Creep behaviors of a highly concentrated Mg-18 wt%Gd binary alloy with and without artificial aging

Abstract

In this work, a highly concentrated Mg-18 wt%Gd binary alloy was prepared and its tensile creep behaviors were studied. Both as-solution (AS) and as-aged (AA) samples were subjected to creep tests at 523 K under various stresses. The results showed that precipitate variants and sizes became similar in AS and AA samples during their secondary creep stages. Strain aging and artificial aging play equivalent roles in the strengthening effects on AS and AA samples. Dislocation climb composed by edge <a> dislocations was the dominant creep mechanism of AS sample, and dislocations bypassing precipitates strengthened AS sample limitedly. By contrast, cross-slip composed by basal <a> and prismatic <a> dislocations was the dominant creep mechanism of AA sample, and dislocations cutting precipitates strengthened AA sample obviously.
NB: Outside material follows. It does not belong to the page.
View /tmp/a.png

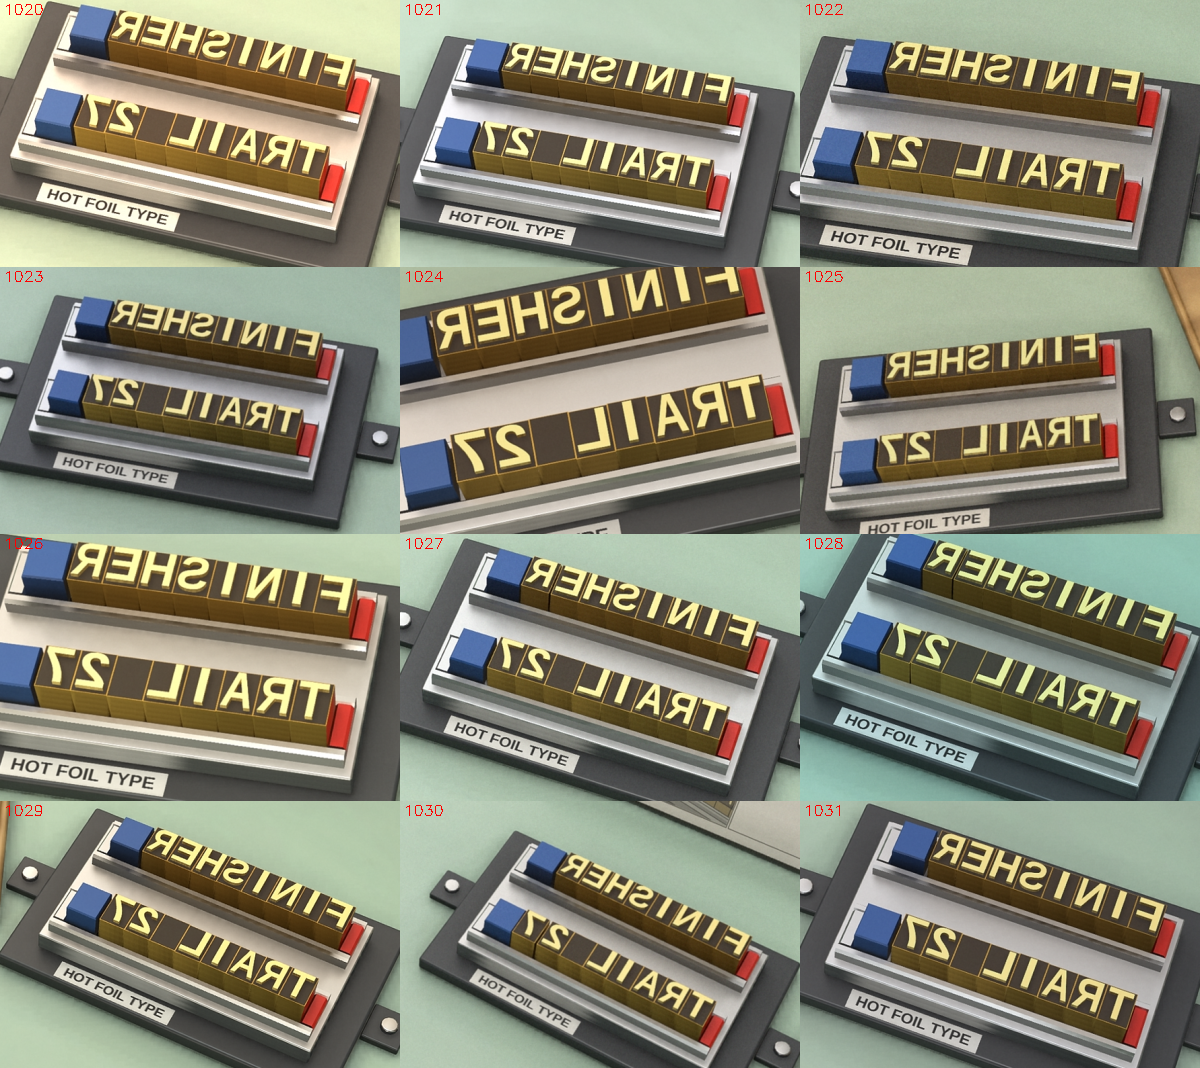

Furthermore, compared to AS sample, a high density of precipitate-free zones (PFZs) were developed in AA sample during creep testing. These high-density PFZs then relieved local stress concentration and catalyzed a homogeneous stress distribution, which postponed the occurrence of creep rupture rather than accelerated it. Accordingly, AA sample had an increased creep resistance than that of AS sample at 523 K. This unexpected discovery that PFZs could contribute to the increase in creep resistance is believed to extend the application of the Mg-Gd alloys with vast potentials.